Un voyage au Sénégal formateur pour les jeunes et l’équipe du CJE Saguenay

Il y aura eu, au cours de la préparation d’environ un an pour planifier cette activité, quelques imprévus. Mais, au final, toutes ces heures auront valu la peine, parce que les huit participants rentrent de cette aventure la tête remplie de souvenirs.

Ce sont six jeunes de Saguenay qui ont pu se rendre à Notto Diobass, au Sénégal, durant une vingtaine de jours, de la fin novembre à la mi-décembre. Tous les candidats ont dû passer une série de questionnaires et d’entrevues pour s’assurer de leur éligibilité au projet.

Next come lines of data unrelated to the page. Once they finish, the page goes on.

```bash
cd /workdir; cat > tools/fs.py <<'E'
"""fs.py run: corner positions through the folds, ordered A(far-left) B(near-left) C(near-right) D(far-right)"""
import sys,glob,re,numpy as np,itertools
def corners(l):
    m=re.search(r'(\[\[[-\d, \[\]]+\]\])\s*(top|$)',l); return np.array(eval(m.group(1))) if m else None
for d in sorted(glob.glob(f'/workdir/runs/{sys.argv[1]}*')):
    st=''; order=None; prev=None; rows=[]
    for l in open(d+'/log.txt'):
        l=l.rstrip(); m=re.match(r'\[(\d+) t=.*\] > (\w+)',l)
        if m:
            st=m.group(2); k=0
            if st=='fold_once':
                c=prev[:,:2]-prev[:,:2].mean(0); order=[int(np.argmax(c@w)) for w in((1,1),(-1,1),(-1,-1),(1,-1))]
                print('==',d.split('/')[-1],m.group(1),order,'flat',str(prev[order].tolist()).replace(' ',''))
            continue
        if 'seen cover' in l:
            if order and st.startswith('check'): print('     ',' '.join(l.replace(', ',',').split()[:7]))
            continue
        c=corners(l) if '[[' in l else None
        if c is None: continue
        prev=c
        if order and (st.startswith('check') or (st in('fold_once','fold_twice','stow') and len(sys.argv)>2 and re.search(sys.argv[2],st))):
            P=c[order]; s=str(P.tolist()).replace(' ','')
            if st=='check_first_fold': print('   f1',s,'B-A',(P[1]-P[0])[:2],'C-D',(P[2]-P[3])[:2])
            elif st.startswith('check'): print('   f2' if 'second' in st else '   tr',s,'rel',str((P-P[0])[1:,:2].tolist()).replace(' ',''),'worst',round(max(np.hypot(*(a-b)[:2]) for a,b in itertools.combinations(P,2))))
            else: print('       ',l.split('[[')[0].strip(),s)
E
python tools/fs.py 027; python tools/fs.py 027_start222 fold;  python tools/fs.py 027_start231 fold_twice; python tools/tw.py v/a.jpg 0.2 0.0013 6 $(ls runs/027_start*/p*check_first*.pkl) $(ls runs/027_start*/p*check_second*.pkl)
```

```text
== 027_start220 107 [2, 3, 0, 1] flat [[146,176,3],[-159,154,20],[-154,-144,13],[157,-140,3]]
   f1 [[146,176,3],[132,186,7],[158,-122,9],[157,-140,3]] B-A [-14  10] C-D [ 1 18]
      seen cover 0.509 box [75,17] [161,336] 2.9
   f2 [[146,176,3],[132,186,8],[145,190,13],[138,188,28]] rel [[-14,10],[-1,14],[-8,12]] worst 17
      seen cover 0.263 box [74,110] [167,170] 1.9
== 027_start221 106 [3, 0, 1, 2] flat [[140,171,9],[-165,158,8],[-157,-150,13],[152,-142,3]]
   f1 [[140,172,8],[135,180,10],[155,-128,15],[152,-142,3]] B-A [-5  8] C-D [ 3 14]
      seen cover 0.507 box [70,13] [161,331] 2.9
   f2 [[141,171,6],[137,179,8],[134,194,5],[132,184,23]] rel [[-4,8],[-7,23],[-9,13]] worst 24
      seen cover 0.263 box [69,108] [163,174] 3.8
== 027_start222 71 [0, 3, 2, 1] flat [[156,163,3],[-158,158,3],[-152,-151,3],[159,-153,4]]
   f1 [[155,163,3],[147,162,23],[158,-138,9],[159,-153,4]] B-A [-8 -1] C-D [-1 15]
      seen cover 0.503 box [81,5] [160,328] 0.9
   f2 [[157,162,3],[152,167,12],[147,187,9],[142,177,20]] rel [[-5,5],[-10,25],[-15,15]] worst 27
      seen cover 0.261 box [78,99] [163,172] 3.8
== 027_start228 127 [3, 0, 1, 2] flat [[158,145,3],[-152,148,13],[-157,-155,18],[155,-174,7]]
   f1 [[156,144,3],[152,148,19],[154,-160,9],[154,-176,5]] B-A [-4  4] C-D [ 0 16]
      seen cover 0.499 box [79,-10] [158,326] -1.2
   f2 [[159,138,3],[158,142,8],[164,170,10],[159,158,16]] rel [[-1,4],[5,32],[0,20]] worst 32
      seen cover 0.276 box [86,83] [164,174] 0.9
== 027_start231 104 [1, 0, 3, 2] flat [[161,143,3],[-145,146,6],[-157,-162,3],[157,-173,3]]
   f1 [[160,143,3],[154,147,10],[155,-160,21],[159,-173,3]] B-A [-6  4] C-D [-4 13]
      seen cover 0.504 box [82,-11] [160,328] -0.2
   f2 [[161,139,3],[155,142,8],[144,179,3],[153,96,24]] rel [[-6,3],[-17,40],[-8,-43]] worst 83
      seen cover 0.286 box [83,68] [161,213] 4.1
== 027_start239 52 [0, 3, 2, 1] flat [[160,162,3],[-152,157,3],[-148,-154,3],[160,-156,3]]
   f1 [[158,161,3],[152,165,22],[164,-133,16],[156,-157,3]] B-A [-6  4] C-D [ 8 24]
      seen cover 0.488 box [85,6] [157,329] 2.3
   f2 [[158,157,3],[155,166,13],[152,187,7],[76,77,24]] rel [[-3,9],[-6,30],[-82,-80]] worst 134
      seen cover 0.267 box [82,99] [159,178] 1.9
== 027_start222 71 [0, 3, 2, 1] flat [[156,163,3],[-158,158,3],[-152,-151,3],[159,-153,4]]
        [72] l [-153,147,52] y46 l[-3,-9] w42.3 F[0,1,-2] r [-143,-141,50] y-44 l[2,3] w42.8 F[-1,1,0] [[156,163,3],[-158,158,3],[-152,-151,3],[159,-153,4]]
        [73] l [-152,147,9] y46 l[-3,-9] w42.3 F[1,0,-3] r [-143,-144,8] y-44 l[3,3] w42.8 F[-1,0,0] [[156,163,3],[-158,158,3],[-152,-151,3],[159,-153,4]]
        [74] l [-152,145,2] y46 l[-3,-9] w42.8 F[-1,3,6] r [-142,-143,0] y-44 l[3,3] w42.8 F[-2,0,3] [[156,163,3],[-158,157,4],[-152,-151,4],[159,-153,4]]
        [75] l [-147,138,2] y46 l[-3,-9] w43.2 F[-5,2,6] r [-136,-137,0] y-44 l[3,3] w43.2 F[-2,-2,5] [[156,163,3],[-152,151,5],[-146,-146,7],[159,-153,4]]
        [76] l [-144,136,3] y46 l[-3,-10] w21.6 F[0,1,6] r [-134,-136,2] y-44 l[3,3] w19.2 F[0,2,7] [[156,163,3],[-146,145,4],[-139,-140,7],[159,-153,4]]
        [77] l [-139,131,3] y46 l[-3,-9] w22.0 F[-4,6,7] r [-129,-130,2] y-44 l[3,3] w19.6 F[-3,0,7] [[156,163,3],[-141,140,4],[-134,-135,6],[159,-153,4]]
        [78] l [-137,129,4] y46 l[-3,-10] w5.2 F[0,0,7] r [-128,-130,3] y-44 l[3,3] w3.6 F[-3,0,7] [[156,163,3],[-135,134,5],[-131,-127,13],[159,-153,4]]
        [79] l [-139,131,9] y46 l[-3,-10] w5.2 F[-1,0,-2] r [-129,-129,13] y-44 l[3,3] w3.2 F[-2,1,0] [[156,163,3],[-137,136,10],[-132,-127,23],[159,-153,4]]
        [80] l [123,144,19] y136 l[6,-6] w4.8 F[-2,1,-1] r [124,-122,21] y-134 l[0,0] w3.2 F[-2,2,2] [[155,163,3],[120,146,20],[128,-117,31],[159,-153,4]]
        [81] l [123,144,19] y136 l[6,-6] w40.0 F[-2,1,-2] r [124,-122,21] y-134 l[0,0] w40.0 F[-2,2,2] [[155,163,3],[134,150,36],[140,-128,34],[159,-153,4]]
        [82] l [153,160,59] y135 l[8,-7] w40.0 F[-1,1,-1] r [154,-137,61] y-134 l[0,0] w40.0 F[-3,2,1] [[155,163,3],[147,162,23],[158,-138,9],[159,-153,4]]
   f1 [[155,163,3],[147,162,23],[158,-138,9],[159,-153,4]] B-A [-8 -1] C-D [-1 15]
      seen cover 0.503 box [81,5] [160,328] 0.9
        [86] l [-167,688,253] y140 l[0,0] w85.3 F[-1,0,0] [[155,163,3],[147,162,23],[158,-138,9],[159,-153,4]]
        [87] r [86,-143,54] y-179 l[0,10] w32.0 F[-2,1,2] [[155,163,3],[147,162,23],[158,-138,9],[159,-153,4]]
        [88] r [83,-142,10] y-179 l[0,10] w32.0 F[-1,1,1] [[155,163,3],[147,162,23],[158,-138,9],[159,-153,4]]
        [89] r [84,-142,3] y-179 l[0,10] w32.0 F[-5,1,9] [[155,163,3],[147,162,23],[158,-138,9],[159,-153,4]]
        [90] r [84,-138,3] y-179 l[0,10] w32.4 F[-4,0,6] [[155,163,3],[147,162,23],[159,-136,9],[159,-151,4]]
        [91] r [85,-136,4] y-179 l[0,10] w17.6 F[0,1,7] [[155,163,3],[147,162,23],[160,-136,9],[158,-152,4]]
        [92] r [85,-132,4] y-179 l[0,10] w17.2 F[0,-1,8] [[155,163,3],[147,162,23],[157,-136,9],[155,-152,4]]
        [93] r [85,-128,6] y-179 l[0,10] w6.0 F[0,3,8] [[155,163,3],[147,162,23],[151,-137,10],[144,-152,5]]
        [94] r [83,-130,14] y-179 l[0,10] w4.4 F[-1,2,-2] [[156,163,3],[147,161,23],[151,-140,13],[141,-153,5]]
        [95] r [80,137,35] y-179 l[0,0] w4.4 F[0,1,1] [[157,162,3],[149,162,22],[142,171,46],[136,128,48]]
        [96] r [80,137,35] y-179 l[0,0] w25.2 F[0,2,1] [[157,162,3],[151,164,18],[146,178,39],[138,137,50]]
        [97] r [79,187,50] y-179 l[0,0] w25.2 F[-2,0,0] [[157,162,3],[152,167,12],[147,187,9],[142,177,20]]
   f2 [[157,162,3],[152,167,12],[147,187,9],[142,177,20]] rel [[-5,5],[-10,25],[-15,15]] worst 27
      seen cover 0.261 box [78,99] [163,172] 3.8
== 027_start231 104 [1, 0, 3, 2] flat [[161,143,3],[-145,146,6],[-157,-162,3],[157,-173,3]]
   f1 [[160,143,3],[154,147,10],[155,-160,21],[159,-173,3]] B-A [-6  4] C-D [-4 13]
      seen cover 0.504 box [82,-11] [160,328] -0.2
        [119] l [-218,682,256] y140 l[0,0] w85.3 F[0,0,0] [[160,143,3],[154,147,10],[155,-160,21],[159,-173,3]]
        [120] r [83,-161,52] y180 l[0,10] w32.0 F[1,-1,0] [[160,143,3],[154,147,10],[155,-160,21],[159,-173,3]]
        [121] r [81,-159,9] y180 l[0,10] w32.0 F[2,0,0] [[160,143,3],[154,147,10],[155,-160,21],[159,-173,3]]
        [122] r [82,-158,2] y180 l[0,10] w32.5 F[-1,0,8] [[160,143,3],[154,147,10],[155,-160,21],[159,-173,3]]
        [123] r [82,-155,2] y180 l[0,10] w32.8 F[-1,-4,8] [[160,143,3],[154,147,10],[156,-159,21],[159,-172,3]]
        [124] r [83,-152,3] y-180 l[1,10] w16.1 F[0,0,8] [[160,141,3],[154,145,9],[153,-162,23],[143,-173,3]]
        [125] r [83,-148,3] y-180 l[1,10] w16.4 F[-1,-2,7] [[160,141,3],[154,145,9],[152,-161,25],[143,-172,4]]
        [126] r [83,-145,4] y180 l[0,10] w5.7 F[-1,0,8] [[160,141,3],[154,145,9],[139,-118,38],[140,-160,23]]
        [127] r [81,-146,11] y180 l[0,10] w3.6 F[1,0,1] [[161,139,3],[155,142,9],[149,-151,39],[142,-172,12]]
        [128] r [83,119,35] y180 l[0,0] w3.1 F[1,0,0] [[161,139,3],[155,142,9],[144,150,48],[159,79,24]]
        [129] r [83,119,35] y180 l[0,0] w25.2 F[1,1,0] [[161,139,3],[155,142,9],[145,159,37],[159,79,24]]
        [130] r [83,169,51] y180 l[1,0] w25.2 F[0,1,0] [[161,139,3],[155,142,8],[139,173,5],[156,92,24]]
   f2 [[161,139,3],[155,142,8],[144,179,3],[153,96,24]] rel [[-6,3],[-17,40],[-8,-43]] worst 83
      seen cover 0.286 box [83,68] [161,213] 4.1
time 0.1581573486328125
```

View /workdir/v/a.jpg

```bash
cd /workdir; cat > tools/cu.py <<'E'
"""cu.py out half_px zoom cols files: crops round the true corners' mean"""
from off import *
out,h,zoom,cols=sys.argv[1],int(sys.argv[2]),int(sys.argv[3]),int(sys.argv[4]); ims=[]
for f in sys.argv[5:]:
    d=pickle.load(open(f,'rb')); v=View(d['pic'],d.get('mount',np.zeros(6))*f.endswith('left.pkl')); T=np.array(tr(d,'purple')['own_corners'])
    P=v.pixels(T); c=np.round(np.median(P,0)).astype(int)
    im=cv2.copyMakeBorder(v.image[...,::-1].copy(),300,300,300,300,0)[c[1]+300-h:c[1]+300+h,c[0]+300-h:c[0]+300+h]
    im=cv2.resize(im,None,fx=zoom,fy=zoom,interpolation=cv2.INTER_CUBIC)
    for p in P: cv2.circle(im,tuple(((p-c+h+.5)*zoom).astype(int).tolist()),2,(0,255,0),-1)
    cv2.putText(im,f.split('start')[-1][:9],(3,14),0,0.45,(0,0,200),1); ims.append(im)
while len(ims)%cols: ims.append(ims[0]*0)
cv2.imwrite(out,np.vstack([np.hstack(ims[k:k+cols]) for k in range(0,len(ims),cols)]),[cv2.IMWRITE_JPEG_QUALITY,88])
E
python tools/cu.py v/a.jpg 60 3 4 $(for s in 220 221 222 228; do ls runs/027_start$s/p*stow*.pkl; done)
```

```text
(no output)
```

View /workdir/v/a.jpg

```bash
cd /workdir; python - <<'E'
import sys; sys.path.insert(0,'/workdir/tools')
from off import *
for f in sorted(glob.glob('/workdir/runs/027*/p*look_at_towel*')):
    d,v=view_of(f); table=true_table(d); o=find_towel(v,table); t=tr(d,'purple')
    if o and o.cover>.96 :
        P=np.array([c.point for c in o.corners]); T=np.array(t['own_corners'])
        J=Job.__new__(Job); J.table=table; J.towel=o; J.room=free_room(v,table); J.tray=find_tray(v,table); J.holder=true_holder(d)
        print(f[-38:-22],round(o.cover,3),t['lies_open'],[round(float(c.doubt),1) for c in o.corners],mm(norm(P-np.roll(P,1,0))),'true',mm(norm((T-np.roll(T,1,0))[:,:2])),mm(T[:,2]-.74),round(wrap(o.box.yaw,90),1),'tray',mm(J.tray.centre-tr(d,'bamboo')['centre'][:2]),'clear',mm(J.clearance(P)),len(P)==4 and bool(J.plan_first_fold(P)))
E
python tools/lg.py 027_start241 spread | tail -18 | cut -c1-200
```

Le groupe était éclectique, mais lié par le désir de s’ouvrir au monde. «Il n’y avait pas vraiment de profil, ce sont tous des gens qui avaient un intérêt pour la découverte, une envie de dépasser leurs limites, à acquérir de nouvelles connaissances et élargir leur perception du monde», indique Marc-Antoine Guérin, coordonnateur pour le CJE de La Baie et accompagnateur lors de ce voyage. Sarah Gagnon-Gauthier, intervenante en intégration socioprofessionnelle pour le CJE de Chicoutimi, a également épaulé le groupe.

Les jeunes choisis venaient d’horizons variés. Certains étaient aux études, d’autres sur le marché du travail. La plus jeune volontaire venait de fêter son 18e anniversaire tandis que le plus âgé avait 31 ans. Pour participer, ils devaient être âgés de 18 à 35 ans.

Les participants se sont préparés, ces six derniers mois, à cette grande aventure. Ils avaient notamment des formations obligatoires à suivre, dont l’une de Mer et monde qui a été particulièrement enrichissante au groupe.

Malgré tout, il est difficile de se préparer parfaitement à ce qu’ils ont vécu là-bas, admettent les accompagnateurs, pour qui ce voyage était une première expérience de ce genre.

S’ouvrir à l’autre

Ce séjour a sorti les participants de leur zone de confort. «Le but premier de ce voyage était d’aller à la rencontre d’une autre culture. On voulait également faire une action qui allait redonner au village. C’est de là qu’on a restauré deux classes scolaires, autant à l’intérieur que l’extérieur», explique M. Guérin.

Les voyageurs logeaient chez l’habitant tout au long de ce séjour. Ils ont fait face à de nombreuses différences, que ce soit dans la nourriture, les coutumes, la façon de s’exprimer, et plus encore, qui ont demandé une certaine adaptation qui aura été au final bénéfique pour tous.

Pierre Coulibaly de Mer et Monde a accompagné le groupe tout au long de leur séjour et a été d'une grande aide pour les accompagnateurs.

Les intervenants ne peuvent parler que pour eux, alors qu’ils rencontrent les étudiants participants pour un retour sur l’activité au cours des prochains jours, mais se doutent que tous ont grandi de cette expérience.

«Je pense qu’ils ont appris à ne pas se fier à leur premier jugement, à leurs préjugés. Ils ont appris de s’ouvrir à l’autre, à tout ce qui est différent de ce qu’on connait, de ce qu’on sait», continue Sarah Gagnon-Gauthier, à son tour.

Les intervenants ajoutent qu’ils ont bien vu que le Sénégal n’a pas à être sauvé, même que ce sont eux au final qui ont grandement à apprendre de leurs hôtes. Tous les participants ont pu s’inspirer des valeurs portées par les Sénégalais, notamment de leur «entraide extraordinaire» et de l’importance qu’ils accordent à prendre soin des autres.

Cette expérience agira à titre de projet-pilote pour le CJE Saguenay. À la suite des apprentissages faits par cette première expérience, d’autres voyages pourraient voir le jour. L’équipe tirera les conclusions nécessaires de celui-ci, avant de se tourner vers l’avenir et sur les possibilités futures d’un projet comme celui-là. Or, l’intérêt est bien là.

Les participants ont aidé à la restauration de deux salles de classe.